For most of us, societal expectations and gender roles are pinned on us the moment our existence is discovered. Even before we are born, traditional gender roles interfere with our lives, from pretty pink dresses being bought on mass for women expecting girls to trucks and dinosaurs being painted in nurseries awaiting little boys. Now, these examples may seem harmless, and they are for the most part, but they all add up to shape the lives of many – and not always in a positive way. A lot of men are expected to behave in a certain way and show masculine traits, like:
- Needing to be seen as strong
- Showing stoicism and a lack of emotion - ‘boys don’t cry’
- Being dominant
- Achieving control
- Being the ‘breadwinner’ of their household
And even if your parents don’t or didn’t directly push these views on you, you are likely to unconsciously internalise at least some these norms and expectations from life around you, e.g. in the media, films, school, friends and family.
Why are these roles and expectations sometimes harmful?

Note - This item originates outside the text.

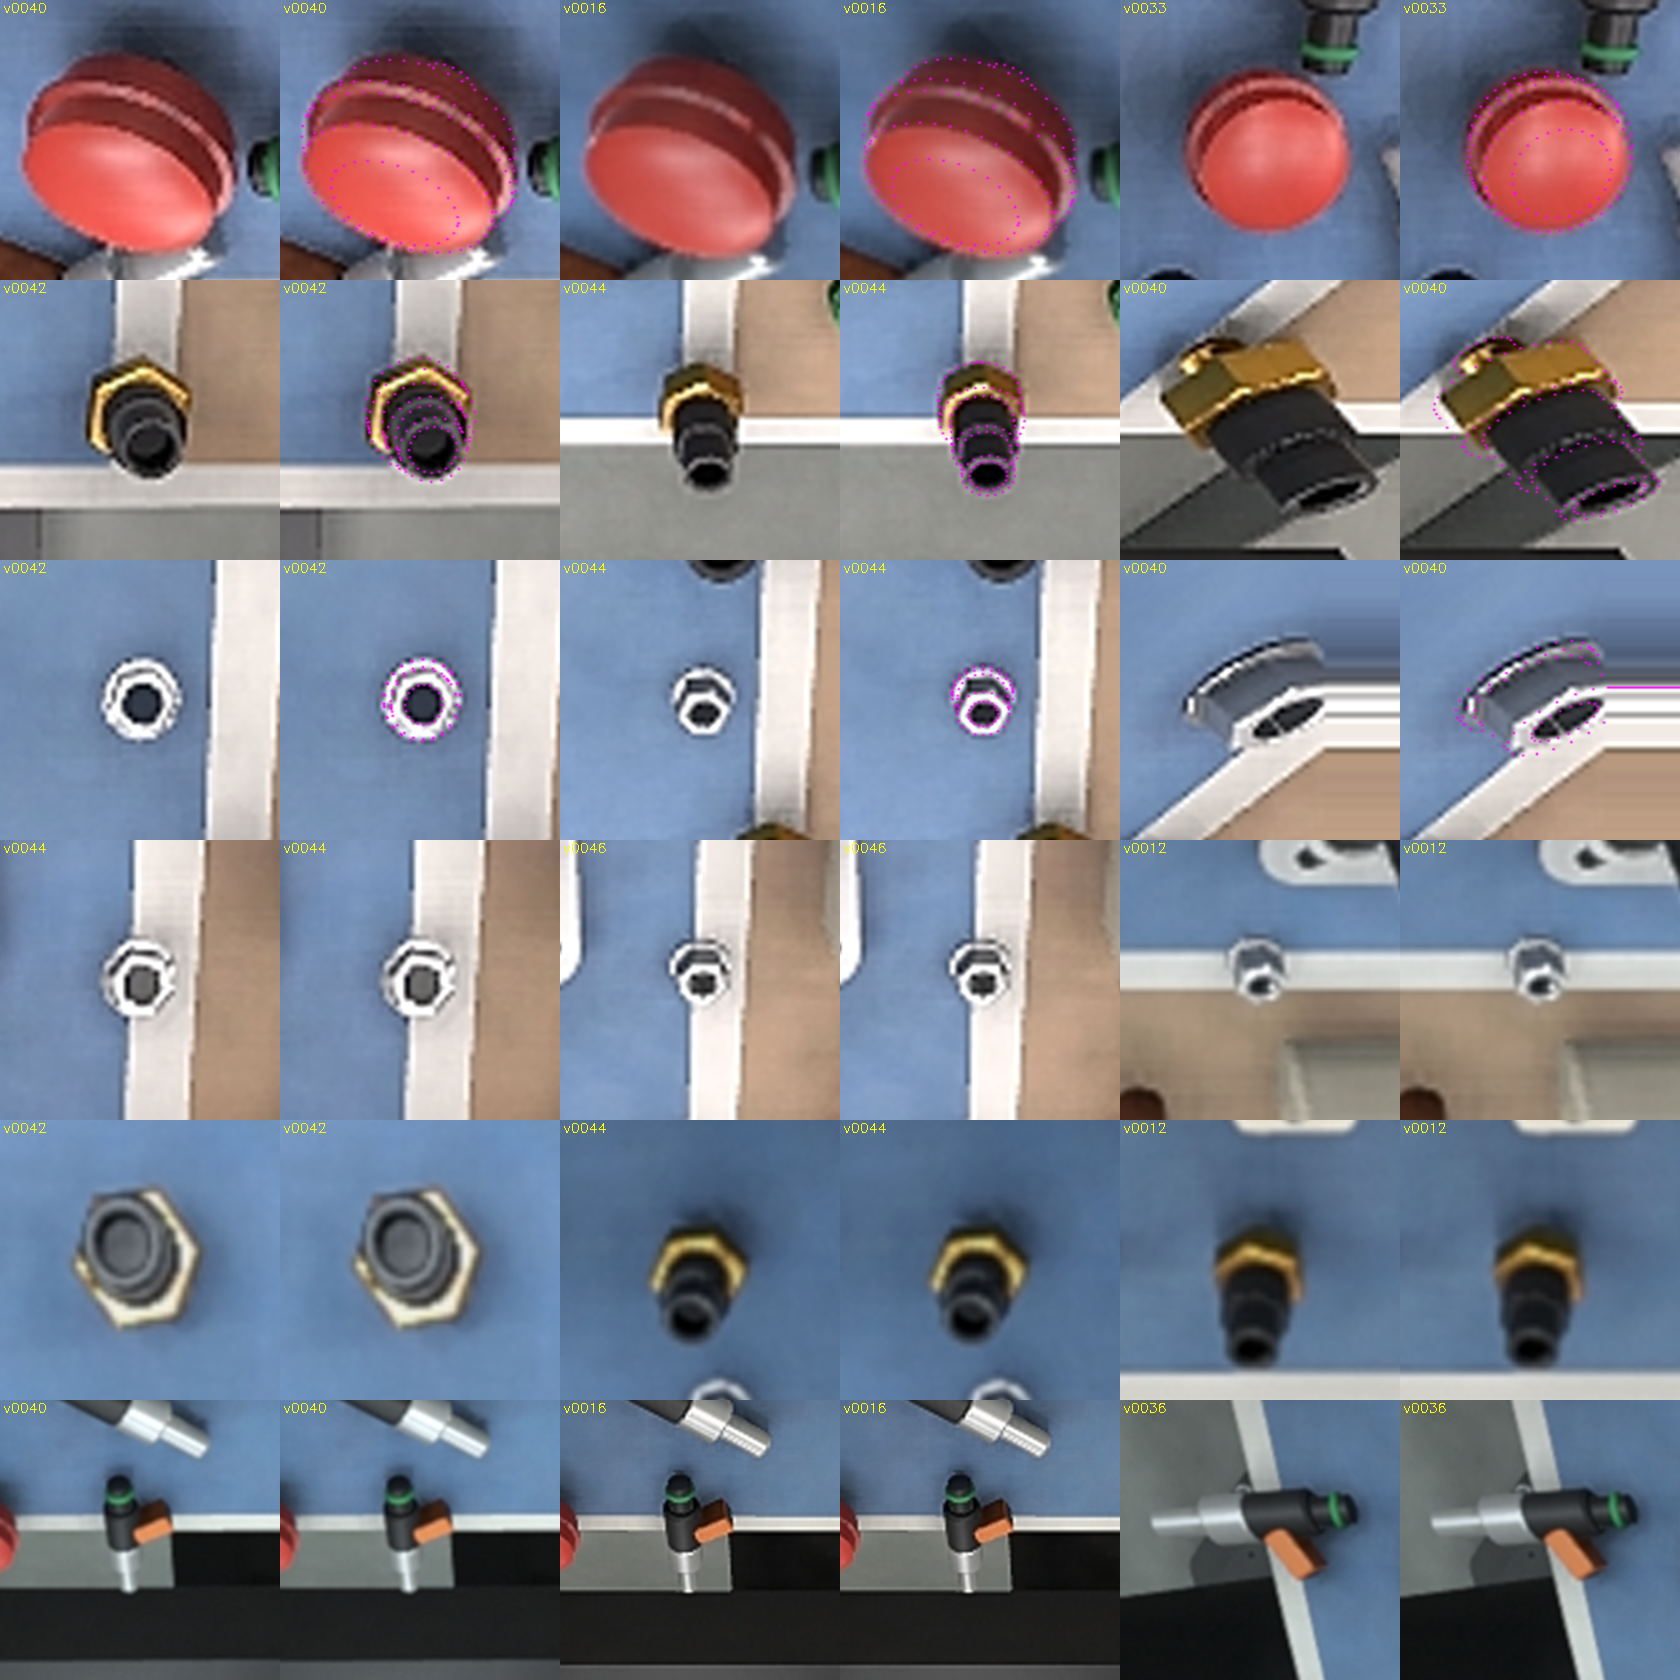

While wanting to feel in control and strong is not inherently bad or negative, some research suggests that relying on all of these traditional ideas of what it is to be ‘a man’ may have a negative effect on male mental health.6 Conforming to these societal pressures like having to be self-reliant and have power over others is linked to poor male mental health, as well as increased distress.7
Research on the male need to be stoic and show little emotion has revealed that men who feel that they can’t speak openly about their emotions are less able to recognise mental health issues in themselves and are much less likely to try and find support.8 In fact, only 24% of men who have felt highly stressed discuss it with their friends or family – leaving a whopping 76% to internalise any problems and pretend everything is fine. This can often make things worse.9
Knowing this, it is important to put less pressure on yourself to conform to what society deems ‘manly’ and be conscious of times when you’re acting up to the stereotype to see if you can change it. Also – stop holding other men to this notion as this only perpetuates the stereotype.